Figures 1112 and 13 present obtained results of numerical simulations for the structures, such as effective refractive index, dispersion and birefringence for vertical and horizontal polarization components of the fundamental mode.

Fig. 11
figure 11

The effective refractive index for both polarization components of the fundamental mode (\(\hbox {E}_\mathrm{x}\) and \(\hbox {E}_\mathrm{y}\)) in the fiber shown in Figs. 9 and 10

Fig. 12
figure 12

Group velocity dispersion for both polarization components of the fundamental mode (\(\hbox {E}_\mathrm{x}\) and \(\hbox {E}_\mathrm{y}\)) in the fiber

Fig. 13
figure 13

Birefringence calculated for both polarization components of the fundamental mode (\(\hbox {E}_\mathrm{x}\) and \(\hbox {E}_\mathrm{y}\)) in the fiber shown in Figs. 9 and 10

The obtained results show, that for both analyzed MOF structures, high similarity of the effective refractive index and group velocity dispersion \(D\) is achieved (Figs. 11, 12).

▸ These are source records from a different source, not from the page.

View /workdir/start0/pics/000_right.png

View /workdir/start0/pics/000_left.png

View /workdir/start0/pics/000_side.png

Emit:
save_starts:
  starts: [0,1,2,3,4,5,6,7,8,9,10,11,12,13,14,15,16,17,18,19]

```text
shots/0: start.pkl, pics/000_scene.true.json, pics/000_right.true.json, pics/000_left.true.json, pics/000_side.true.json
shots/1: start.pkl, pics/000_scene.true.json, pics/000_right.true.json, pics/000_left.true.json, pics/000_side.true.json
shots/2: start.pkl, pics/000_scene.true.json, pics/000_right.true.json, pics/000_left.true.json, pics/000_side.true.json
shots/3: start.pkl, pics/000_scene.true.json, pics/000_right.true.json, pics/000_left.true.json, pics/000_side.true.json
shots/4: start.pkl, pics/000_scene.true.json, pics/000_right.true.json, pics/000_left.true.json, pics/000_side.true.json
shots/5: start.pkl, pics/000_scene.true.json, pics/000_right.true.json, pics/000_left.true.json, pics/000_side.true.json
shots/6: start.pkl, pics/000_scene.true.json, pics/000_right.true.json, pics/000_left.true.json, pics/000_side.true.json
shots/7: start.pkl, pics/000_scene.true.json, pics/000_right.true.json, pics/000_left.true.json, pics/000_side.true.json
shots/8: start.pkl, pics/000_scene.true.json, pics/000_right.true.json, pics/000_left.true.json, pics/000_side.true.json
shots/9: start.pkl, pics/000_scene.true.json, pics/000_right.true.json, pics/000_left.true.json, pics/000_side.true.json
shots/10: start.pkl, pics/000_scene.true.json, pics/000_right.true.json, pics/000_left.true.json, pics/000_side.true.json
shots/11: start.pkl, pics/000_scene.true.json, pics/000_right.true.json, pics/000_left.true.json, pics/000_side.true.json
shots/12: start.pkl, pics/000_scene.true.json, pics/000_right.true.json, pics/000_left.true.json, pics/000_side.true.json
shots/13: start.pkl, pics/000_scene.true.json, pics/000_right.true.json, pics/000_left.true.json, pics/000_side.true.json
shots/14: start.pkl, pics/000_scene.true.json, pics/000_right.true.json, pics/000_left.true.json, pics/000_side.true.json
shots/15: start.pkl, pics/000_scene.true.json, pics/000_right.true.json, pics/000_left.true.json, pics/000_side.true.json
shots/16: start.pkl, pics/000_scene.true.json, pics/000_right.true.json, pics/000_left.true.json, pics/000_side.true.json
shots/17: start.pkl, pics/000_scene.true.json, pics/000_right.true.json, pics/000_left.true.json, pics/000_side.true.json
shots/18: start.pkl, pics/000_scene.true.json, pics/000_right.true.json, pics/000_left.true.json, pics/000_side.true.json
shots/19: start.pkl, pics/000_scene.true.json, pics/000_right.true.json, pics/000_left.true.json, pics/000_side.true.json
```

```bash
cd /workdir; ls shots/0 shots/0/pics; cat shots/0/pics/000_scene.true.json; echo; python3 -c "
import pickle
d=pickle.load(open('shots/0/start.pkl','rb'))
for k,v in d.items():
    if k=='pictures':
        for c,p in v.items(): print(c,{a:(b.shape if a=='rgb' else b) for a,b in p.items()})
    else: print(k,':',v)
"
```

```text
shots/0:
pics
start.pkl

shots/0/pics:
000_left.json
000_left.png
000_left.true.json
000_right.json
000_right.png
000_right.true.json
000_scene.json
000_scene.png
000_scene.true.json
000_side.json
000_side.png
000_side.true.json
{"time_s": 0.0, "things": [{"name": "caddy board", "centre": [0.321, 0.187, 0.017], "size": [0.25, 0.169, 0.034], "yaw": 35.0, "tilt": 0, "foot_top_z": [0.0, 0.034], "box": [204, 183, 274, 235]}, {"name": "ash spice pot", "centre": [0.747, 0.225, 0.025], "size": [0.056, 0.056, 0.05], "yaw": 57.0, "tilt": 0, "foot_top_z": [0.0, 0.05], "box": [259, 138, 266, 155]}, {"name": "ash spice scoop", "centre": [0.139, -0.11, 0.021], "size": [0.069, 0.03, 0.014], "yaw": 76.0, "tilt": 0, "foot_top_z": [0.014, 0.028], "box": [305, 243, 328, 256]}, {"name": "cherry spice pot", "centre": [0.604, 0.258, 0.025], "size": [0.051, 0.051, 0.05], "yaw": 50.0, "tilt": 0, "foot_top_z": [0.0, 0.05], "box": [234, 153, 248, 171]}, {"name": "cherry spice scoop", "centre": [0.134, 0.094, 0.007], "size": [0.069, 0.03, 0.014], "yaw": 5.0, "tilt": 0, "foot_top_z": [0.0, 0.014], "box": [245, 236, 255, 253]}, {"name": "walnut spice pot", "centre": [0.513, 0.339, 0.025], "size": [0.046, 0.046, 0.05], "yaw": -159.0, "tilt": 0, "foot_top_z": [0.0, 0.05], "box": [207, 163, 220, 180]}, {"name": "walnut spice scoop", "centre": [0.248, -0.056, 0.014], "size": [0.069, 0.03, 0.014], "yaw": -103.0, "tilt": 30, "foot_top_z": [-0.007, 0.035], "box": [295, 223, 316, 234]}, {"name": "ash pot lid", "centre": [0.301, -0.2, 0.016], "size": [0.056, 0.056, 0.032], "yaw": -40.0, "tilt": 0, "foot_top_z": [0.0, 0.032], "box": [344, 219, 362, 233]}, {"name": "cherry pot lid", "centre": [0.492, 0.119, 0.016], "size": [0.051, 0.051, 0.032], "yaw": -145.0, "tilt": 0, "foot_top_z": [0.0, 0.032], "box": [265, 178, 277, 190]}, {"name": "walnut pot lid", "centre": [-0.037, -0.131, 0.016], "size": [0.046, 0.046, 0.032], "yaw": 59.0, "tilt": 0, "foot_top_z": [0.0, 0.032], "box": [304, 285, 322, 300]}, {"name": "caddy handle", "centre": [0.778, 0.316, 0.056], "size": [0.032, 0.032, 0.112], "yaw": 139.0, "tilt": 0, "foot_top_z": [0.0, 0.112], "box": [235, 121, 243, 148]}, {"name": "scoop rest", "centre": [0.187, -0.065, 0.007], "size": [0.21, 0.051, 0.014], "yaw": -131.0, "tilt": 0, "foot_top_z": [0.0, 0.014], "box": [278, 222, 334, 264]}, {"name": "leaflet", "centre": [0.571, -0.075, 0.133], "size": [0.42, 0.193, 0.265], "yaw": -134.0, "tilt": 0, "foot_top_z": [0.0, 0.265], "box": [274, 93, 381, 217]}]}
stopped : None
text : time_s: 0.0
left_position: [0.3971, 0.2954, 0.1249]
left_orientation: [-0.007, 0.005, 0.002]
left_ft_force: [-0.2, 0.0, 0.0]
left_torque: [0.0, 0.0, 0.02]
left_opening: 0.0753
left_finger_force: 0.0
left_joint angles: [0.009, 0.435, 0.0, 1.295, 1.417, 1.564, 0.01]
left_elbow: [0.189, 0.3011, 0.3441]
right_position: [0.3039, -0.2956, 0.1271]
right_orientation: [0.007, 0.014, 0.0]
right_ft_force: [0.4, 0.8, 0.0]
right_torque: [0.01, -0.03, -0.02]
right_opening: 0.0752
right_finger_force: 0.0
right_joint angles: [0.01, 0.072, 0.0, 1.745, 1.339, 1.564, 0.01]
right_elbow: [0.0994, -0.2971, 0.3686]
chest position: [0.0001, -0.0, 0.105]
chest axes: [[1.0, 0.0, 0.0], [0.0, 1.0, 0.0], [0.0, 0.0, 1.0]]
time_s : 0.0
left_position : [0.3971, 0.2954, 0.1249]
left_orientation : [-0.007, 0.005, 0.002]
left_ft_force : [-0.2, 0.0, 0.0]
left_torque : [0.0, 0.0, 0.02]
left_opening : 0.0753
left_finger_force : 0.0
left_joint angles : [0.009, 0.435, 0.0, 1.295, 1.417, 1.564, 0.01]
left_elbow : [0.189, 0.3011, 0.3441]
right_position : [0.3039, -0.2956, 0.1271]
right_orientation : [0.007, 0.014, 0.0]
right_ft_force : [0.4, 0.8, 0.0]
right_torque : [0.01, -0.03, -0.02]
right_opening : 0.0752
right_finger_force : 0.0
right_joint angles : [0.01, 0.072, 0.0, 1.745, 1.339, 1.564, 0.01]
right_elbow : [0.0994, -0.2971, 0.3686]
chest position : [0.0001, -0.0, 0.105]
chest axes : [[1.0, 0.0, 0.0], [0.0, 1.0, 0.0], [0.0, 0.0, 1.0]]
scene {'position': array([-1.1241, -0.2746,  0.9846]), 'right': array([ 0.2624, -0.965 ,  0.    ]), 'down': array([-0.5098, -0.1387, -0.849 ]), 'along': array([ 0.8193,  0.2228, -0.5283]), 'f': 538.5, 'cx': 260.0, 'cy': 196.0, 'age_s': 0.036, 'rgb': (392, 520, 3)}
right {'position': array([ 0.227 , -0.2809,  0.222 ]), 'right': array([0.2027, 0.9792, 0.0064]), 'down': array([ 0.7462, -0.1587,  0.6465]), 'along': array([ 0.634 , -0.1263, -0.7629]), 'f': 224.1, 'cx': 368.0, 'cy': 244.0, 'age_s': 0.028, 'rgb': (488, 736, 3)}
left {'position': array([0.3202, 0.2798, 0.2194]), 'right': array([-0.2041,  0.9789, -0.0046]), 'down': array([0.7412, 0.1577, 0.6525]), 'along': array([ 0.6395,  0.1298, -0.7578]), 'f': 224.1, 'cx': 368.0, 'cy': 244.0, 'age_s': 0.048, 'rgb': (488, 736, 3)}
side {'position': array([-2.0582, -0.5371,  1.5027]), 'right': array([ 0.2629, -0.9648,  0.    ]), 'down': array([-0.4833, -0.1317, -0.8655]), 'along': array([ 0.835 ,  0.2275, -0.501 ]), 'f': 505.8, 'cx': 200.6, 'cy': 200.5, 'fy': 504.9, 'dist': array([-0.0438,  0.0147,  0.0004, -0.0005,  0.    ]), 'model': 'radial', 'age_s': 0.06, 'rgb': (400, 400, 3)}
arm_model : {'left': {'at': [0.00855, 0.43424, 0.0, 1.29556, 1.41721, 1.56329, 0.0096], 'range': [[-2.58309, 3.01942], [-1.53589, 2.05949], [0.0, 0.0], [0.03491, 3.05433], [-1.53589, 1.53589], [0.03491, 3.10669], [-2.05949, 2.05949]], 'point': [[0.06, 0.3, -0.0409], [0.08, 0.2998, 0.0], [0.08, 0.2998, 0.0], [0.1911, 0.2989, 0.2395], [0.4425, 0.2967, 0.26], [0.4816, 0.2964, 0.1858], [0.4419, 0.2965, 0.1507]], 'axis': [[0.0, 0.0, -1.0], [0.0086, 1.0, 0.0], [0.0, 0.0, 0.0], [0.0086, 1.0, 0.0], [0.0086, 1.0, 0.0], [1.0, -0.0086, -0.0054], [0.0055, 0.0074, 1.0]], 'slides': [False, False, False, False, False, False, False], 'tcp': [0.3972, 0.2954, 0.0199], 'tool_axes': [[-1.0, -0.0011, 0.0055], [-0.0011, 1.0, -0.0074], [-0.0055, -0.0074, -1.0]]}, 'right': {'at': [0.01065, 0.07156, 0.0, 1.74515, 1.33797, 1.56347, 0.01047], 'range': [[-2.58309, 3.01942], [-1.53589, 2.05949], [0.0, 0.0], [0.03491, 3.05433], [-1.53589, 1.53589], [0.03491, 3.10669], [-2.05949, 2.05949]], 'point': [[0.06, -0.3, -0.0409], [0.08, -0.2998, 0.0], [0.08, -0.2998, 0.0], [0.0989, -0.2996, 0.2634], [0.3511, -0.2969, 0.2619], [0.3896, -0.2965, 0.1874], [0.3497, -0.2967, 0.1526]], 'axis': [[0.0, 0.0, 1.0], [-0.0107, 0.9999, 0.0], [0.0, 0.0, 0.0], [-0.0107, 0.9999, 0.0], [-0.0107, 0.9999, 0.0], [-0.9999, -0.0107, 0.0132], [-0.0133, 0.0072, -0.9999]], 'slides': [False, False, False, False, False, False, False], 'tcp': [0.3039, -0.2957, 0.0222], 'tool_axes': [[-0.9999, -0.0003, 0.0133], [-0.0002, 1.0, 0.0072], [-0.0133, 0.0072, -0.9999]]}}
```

On the other hand, birefringence is different for both considered cases. Dispersion of birefringence in the fiber with core including a subwavelength defect is significantly lower than in the case of a regular lamellar core. Birefringence of the fiber with a regular lamellar core is B = 1.92 and varies in the range of 600–2,000 nm by \(\pm \)15 %. Birefringence of the fiber with an additional subwavelength defect in the core is B = 1.98 and it varies by \(\pm \)5 % in the range of 600–2,000 nm wavelengths. In particular, introduction of a defect in the core flattens the birefringence (\(\Delta B = 0.03\)) in comparison to the structure without a defect (\(\Delta B = 0.155\)) in the rage of 900–1,650 nm wavelengths.

5 Conclusions

We have shown, that appropriate tuning of microstructure in fiber with lamellar core, enables simultaneous manipulation of the dispersion and birefringence in a certain spectral range. Silicate-based microstructured optical fibers with a core made of interlined layers of two glasses NC21A and F2 and lattice constant of 900 nm enable to obtain flat birefringence over the spectral range of 600 nm (1,100–1,700 nm) with birefringence variation below \(\pm \)6 %. Additional improvement of the structure by means of introduction of an additional defect in the lamellar core allows further reduction of birefringence dispersion. A fiber with such an additional subwavelength defect in the core enables obtaining of the birefringence at the level of B = 1.98 with variation below \(\pm \)5 % over the spectral range 600–2,000 nm.